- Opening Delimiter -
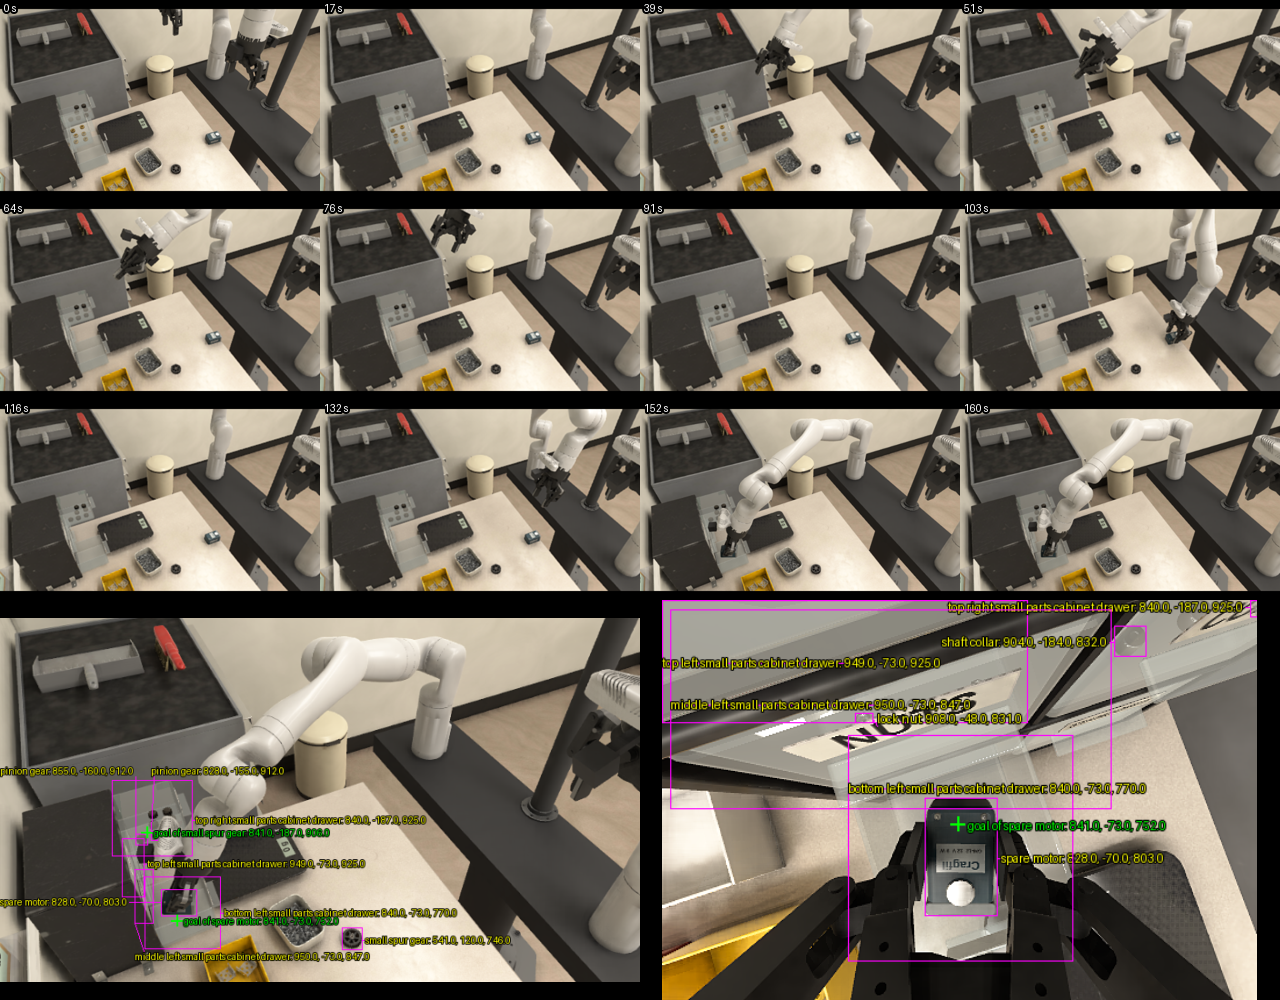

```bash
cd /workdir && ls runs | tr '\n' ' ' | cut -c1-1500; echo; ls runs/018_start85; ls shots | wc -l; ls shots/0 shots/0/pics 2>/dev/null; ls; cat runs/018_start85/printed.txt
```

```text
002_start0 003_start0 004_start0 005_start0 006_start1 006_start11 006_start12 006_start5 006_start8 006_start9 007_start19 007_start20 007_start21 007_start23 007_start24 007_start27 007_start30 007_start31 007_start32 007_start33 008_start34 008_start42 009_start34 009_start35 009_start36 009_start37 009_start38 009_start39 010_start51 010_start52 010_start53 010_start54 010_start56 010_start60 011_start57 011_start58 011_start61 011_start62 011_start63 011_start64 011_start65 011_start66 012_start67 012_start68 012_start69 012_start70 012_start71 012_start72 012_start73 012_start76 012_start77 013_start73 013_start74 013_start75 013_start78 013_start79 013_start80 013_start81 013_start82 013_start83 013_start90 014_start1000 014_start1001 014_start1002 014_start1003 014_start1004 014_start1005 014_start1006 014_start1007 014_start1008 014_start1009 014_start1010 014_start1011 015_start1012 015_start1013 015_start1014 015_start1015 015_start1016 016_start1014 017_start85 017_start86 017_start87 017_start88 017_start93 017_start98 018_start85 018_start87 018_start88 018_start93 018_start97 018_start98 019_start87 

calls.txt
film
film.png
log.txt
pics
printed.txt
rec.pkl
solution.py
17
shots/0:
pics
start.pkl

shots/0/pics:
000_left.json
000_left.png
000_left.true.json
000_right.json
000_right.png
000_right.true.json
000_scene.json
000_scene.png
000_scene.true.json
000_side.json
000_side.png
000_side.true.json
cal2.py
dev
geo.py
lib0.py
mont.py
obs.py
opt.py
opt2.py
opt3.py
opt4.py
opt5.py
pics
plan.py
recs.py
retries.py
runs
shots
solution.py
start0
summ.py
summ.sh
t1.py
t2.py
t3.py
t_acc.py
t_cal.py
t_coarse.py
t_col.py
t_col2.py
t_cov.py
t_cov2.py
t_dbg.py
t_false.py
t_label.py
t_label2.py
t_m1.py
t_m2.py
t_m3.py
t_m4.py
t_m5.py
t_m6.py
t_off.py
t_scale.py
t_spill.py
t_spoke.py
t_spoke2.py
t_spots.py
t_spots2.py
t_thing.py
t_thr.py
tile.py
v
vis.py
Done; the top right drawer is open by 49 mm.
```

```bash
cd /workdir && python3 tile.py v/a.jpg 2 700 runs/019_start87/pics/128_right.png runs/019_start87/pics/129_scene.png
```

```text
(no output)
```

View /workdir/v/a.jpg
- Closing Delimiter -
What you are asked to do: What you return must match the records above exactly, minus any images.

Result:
```bash
cd /workdir && ls runs | tr '\n' ' ' | cut -c1-1500; echo; ls runs/018_start85; ls shots | wc -l; ls shots/0 shots/0/pics 2>/dev/null; ls; cat runs/018_start85/printed.txt
```

```text
002_start0 003_start0 004_start0 005_start0 006_start1 006_start11 006_start12 006_start5 006_start8 006_start9 007_start19 007_start20 007_start21 007_start23 007_start24 007_start27 007_start30 007_start31 007_start32 007_start33 008_start34 008_start42 009_start34 009_start35 009_start36 009_start37 009_start38 009_start39 010_start51 010_start52 010_start53 010_start54 010_start56 010_start60 011_start57 011_start58 011_start61 011_start62 011_start63 011_start64 011_start65 011_start66 012_start67 012_start68 012_start69 012_start70 012_start71 012_start72 012_start73 012_start76 012_start77 013_start73 013_start74 013_start75 013_start78 013_start79 013_start80 013_start81 013_start82 013_start83 013_start90 014_start1000 014_start1001 014_start1002 014_start1003 014_start1004 014_start1005 014_start1006 014_start1007 014_start1008 014_start1009 014_start1010 014_start1011 015_start1012 015_start1013 015_start1014 015_start1015 015_start1016 016_start1014 017_start85 017_start86 017_start87 017_start88 017_start93 017_start98 018_start85 018_start87 018_start88 018_start93 018_start97 018_start98 019_start87 

calls.txt
film
film.png
log.txt
pics
printed.txt
rec.pkl
solution.py
17
shots/0:
pics
start.pkl

shots/0/pics:
000_left.json
000_left.png
000_left.true.json
000_right.json
000_right.png
000_right.true.json
000_scene.json
000_scene.png
000_scene.true.json
000_side.json
000_side.png
000_side.true.json
cal2.py
dev
geo.py
lib0.py
mont.py
obs.py
opt.py
opt2.py
opt3.py
opt4.py
opt5.py
pics
plan.py
recs.py
retries.py
runs
shots
solution.py
start0
summ.py
summ.sh
t1.py
t2.py
t3.py
t_acc.py
t_cal.py
t_coarse.py
t_col.py
t_col2.py
t_cov.py
t_cov2.py
t_dbg.py
t_false.py
t_label.py
t_label2.py
t_m1.py
t_m2.py
t_m3.py
t_m4.py
t_m5.py
t_m6.py
t_off.py
t_scale.py
t_spill.py
t_spoke.py
t_spoke2.py
t_spots.py
t_spots2.py
t_thing.py
t_thr.py
tile.py
v
vis.py
Done; the top right drawer is open by 49 mm.
```

```bash
cd /workdir && python3 tile.py v/a.jpg 2 700 runs/019_start87/pics/128_right.png runs/019_start87/pics/129_scene.png
```

```text
(no output)
```

View /workdir/v/a.jpg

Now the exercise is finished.